Palabras clave: Discapacidad; inserción social; emprendimiento; barreras físicas; accesibilidad

Introduction

In recent years, as Alonso (2007), p. 16) states from Europe:

Different political and legislative initiatives have been launched to achieve the equalization of rights and opportunities for people with disabilities, an extended forgotten collective. One of discrimination that affects these people is the lack of accessibility to different environments, products, and services.

According to Villa (2003), pp. 398-399), the Spanish Committee of Representatives of the Disabled states that the educational level, the professional qualification deficient or unadapted to the demands of the productive system and the difficulties of accessibility (transport, adaptation of training centers or work...) pose a serious obstacle to the labor integration of this group.

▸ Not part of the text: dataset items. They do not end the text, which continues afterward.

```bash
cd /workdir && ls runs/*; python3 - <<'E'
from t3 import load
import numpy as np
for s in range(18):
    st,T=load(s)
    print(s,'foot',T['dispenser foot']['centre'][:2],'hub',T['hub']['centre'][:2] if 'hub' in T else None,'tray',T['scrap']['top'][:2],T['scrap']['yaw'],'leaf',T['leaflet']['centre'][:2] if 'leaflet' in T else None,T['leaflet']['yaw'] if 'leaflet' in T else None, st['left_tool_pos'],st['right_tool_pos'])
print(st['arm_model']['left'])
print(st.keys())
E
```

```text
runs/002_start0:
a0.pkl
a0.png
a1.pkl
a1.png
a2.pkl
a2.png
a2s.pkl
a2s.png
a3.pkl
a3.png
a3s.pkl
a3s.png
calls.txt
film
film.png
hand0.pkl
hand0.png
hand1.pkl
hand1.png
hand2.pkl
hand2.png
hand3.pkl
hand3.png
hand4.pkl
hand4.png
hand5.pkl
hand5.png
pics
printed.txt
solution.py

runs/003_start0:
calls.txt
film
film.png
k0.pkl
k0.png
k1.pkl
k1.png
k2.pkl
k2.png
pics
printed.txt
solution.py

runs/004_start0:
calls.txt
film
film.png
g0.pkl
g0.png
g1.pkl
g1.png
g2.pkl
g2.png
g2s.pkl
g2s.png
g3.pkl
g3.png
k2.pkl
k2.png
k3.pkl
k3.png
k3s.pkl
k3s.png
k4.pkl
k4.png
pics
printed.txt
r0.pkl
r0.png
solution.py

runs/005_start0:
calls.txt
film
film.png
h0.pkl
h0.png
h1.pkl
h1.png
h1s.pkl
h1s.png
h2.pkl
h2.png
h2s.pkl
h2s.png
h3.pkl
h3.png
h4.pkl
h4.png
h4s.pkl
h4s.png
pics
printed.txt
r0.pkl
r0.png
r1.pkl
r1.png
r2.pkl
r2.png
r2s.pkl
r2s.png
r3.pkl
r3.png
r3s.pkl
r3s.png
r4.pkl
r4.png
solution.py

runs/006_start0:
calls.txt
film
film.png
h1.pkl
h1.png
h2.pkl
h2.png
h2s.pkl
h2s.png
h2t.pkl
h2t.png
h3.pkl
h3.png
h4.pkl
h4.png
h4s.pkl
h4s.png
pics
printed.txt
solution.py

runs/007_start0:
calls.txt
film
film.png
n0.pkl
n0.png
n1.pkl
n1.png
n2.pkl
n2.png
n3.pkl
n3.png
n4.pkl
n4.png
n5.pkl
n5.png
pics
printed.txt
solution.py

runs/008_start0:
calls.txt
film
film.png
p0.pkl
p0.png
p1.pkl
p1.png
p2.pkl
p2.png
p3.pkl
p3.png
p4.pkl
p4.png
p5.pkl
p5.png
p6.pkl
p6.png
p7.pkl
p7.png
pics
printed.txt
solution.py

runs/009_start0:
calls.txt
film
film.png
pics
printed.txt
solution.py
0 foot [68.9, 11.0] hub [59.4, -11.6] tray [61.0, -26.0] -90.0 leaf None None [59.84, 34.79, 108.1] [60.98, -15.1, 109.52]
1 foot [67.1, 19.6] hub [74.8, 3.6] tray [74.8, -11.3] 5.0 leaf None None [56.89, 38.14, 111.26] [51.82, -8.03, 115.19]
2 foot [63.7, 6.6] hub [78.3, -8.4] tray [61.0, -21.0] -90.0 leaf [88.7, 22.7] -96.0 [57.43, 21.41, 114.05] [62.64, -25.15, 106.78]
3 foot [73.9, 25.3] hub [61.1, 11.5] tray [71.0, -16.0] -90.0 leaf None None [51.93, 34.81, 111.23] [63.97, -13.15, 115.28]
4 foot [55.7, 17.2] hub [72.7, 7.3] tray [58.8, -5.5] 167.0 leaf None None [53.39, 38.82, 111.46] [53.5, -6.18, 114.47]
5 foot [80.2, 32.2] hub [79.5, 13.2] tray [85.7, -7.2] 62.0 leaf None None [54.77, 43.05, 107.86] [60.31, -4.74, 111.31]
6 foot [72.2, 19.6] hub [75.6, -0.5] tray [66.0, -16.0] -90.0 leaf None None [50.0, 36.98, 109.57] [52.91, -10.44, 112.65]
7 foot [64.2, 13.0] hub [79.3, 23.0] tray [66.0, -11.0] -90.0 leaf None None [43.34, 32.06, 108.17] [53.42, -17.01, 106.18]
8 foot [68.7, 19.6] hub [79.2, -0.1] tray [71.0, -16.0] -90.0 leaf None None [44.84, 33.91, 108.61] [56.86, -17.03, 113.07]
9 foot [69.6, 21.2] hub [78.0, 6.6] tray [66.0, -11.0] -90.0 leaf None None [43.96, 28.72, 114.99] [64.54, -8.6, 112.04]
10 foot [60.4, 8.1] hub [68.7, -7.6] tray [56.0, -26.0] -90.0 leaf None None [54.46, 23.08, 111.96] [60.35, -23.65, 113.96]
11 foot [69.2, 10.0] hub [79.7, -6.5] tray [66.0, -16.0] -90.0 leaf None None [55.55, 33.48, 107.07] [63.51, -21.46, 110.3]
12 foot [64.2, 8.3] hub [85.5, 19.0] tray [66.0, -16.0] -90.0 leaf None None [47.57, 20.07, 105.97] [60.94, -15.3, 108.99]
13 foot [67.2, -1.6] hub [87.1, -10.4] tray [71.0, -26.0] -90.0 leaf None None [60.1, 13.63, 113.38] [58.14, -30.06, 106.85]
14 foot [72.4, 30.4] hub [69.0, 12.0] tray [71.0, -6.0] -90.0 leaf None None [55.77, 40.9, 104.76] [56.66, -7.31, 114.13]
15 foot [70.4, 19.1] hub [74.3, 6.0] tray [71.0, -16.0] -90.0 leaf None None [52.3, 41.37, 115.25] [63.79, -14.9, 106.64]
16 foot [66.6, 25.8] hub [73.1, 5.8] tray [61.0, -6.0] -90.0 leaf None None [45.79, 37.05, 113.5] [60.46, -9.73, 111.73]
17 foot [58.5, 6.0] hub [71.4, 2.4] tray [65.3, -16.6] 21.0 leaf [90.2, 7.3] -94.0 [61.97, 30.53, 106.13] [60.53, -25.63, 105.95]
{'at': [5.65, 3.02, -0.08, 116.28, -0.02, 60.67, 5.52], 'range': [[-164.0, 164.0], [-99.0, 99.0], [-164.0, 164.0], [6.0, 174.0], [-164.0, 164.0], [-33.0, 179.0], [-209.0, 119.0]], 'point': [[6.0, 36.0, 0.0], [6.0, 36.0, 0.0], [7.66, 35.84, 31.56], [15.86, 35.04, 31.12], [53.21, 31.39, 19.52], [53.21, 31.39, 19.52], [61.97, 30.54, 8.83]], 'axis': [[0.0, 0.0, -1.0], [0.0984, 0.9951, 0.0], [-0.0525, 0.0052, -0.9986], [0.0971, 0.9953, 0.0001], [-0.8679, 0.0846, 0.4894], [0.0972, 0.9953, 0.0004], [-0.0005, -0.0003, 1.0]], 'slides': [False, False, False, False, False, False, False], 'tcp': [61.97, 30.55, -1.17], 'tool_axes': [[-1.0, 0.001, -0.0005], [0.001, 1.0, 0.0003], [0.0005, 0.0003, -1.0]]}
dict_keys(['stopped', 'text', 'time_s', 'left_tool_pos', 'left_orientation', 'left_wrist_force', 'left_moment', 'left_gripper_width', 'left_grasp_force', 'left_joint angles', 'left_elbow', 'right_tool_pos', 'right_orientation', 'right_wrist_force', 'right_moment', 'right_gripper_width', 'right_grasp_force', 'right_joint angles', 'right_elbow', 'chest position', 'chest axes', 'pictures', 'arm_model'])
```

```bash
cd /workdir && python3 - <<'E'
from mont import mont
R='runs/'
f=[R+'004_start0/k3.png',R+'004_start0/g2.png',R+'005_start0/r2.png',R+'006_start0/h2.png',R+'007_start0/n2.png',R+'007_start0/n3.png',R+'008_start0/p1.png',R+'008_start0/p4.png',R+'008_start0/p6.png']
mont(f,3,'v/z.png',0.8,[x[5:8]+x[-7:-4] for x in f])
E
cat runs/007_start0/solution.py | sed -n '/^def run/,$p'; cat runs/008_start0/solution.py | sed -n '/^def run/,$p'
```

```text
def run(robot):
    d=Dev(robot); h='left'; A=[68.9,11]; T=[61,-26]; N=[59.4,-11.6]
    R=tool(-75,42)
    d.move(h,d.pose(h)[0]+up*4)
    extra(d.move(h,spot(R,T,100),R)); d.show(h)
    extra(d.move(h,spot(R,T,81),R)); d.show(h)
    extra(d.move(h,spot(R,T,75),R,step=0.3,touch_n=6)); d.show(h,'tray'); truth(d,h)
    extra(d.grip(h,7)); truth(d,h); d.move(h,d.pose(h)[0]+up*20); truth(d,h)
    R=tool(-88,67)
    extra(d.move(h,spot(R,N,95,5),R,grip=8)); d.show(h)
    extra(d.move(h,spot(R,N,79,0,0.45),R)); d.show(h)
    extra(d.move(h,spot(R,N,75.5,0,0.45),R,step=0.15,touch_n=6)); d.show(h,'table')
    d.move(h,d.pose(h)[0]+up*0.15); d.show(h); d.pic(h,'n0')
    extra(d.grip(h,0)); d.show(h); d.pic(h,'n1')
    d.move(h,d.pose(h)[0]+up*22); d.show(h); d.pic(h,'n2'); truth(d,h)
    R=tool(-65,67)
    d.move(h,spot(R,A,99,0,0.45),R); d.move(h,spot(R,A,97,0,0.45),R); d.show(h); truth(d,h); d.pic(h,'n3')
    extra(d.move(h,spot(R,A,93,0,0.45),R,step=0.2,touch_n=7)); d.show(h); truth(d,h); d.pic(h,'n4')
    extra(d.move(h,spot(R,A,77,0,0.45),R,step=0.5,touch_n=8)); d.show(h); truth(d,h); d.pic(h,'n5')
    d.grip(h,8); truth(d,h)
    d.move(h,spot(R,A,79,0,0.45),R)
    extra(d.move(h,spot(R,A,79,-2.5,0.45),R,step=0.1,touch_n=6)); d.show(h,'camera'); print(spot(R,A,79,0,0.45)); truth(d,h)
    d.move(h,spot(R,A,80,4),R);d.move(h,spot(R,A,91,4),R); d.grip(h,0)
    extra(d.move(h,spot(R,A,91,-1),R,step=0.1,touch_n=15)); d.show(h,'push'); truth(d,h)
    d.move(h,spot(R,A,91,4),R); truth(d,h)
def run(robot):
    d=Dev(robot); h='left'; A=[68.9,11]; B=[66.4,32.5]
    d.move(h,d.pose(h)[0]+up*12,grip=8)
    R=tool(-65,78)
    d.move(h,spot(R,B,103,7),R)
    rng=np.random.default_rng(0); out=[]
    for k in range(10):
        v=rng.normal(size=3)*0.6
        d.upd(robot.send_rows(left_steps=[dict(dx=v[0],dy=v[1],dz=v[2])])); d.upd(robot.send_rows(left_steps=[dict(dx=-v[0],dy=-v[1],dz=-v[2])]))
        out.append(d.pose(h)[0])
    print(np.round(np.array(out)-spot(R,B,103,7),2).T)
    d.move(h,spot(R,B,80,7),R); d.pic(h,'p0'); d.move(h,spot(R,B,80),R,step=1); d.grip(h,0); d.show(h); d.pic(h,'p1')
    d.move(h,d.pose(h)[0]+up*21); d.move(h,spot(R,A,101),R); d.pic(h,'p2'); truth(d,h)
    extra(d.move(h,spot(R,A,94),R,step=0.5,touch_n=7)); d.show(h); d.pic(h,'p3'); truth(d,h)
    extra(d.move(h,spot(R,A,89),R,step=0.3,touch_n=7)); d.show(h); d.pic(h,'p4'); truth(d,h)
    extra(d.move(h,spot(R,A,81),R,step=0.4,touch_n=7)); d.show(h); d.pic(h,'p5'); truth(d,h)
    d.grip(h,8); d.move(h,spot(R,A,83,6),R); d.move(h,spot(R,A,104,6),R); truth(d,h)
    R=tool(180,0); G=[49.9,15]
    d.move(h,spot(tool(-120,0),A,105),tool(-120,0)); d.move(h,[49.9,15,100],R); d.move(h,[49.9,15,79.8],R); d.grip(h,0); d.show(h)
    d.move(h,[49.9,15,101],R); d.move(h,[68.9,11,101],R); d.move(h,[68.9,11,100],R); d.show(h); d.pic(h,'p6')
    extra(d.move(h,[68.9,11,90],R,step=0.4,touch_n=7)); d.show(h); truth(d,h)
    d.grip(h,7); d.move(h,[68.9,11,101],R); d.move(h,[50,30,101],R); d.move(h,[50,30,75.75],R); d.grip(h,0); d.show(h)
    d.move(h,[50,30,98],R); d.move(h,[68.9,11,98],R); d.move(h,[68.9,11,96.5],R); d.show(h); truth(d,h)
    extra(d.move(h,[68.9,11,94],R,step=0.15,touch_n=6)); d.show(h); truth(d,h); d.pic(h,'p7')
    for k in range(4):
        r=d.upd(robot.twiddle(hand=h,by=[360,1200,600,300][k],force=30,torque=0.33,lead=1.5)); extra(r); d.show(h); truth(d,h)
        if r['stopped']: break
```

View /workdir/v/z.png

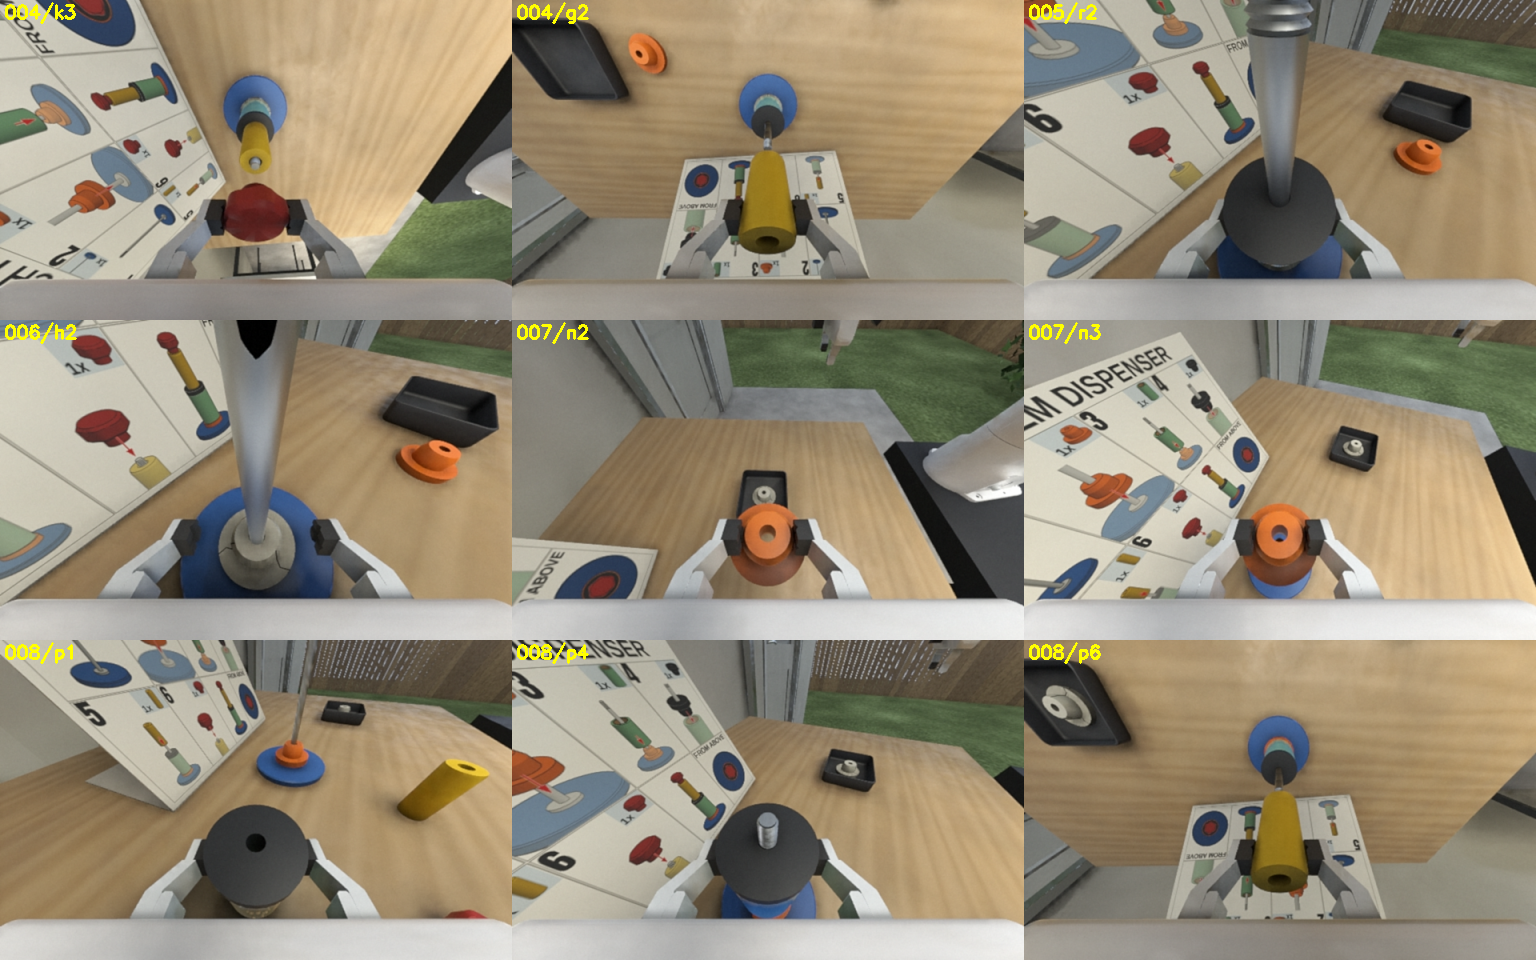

Entrepreneurship is a form of access to employment, which is encouraged among different groups with difficulty accessing the labor market, such as women or disabled people. The employment allows the realization of a project of their own lives independently and autonomously, especially, in the case of people with disabilities. Therefore, the need is justified to study and work collectively in the full inclusion in the labor market of people with disabilities (Fernández, Cegarra & Vidal, 2015). In the present article, the analysis of the accessibility difficulties is deepened, and a review of the strategies carried out by the interviewed people is done to adapt to the environment as a critical factor for their entrepreneurship. To this end, 15 in-depth interviews were conducted with people related to the world of disability and entrepreneurship, as well as professionals and institutional representatives related to disability.

The analysis of the speech was made with the professional software Atlas.TI, and it has been tried to discover those barriers related to the entrepreneurship that the interviewees have experienced, specifically those that prevent them from having the knowledge and information necessary to undertake. This article is based on the hypothesis that these physical barriers hinder access to education, information and ICT and, therefore, to entrepreneurship.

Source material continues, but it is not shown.